Qu'on en juge : les chapitres impairs (1 à 11) déroulent le fil principal de la narration ; à l'exception du chapitre 7, narrant le pèlerinage temporel d'Immacolata Sexton, ils sont majoritairement écrits du point de vue (à la troisième personne) du Signaleur, un agent désabusé, bien loin d'avoir, sur les événements extraordinaires auxquels il est confronté, la même maîtrise que les super-héros de Planetary, le comics culte de Warren Ellis et John Cassaday.


Les chapitres pairs, eux, entremêlent à ce fil rouge central d'autres couleurs, qui ne font que la mettre en valeur, de deux façons différentes :

– en prenant de la hauteur, dans les chapitres 4 et 8, le premier éclairant, pour le dire vite, le passé du Signaleur, et le deuxième mettant en perspective l'histoire toute entière, non sans ironie narrative dans les deux cas (page 56, "le placement d'éléments annonciateurs n'est jamais meilleur que lorsqu'il n'y ressemble pas", ou page 91, "lorsqu'on impose un ordre, on manque facilement le plus évident") ;

– en s'incarnant, dans les chapitres 2, 6 et 10, dans l'esprit de Chloe Stringfellow, une des victimes, pour un fil "secondaire" de narration à la première personne, situé chronologiquement avant le fil principal (pourquoi ai-je mis des guillemets à secondaire ? la suite devrait le montrer, je l'espère).


Les Agents de Dreamland recourt donc, au final, à ce mélange de narration à la troisième et à la première personnes qui est utilisé, par exemple, par Frédéric Fajardie (La Théorie du 1%), Andrée Michaud (Bondrée) ou Tochi Onyebuchi (L'Architecte de la vengeance) ; mais chez Caitlin Kiernan, la narration à la troisième personne ne semble pas subordonnée à celle à la première, elle n'en est pas vraiment le verso imaginaire (ou potentiellement tel), c'est même l'inverse.


De fait, comme le remarque Barry Lee Dejasu dans le New York Journal of Books, "la narration de Chloé est souvent brumeuse et digressive, mais elle peint tout de même un tableau effrayant", notamment parce que le style de Caitlin Kiernan y libère tout son potentiel explosif – c'est là le troisième aspect du traitement singulier à l'oeuvre dans cette "lovecrafterie du XXIe siècle" (dixit Apophis) que sont Les Agents de Dreamland.


Citons encore Jonathan Thornton dans Fantasy Hive : "alors que le ton singulier de Lovecraft provient de ses faux archaïsmes, de la surcharge adjectivale qui caractérise ses descriptions et d'une approche distanciée, documentaire, de la narration, Kiernan réussit à évoquer à la fois la mélancolie conversationnelle de Kurt Vonnegut et le lyrisme surréaliste des poètes Beat" (non, ce n'est pas un hasard si ces deux références sont déjà apparues dans cette chronique).


A l'appui de cette analyse, voici un extrait du texte original, qui a curieusement disparu dans la version française, page 32 ligne 21 (je soupçonne qu'une ligne de la traduction de Mélanie Fazi a sauté à l'impression) : "and she tells me the others could learn from my example.

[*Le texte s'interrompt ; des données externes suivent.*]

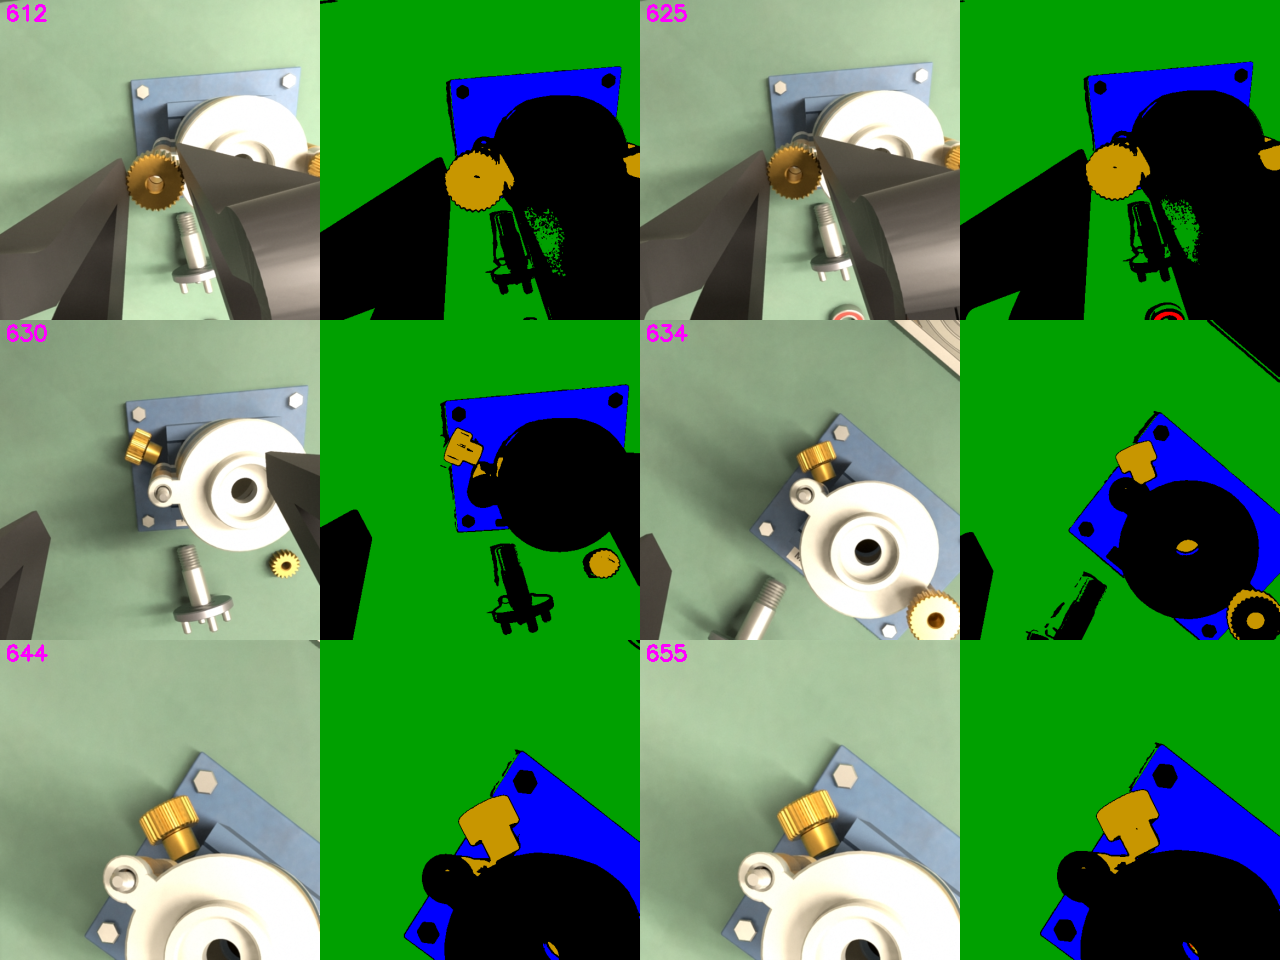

Sweaty rivulets scald my eyes" ("et elle me dit que les autres pourraient s'inspirer de mon exemple. Des ruisseaux moites brûlent mes yeux", avec dans la version originale une allitération en consonnes sifflantes, S, Z, sur la deuxième phrase).


Je pourrais citer d'autres passages tout aussi réussis ("le bruit du fusil brise le jour comme un oeuf", page 116), mais vous avez saisi l'idée : comme le soulignent aussi bien Feyd Rautha que Gromovar, Les Agents de Dreamland sont, incontestablement, "une bien belle mise à jour de l'horreur lovecraftienne" – et un titre emblématique de la collection Une Heure-Lumière.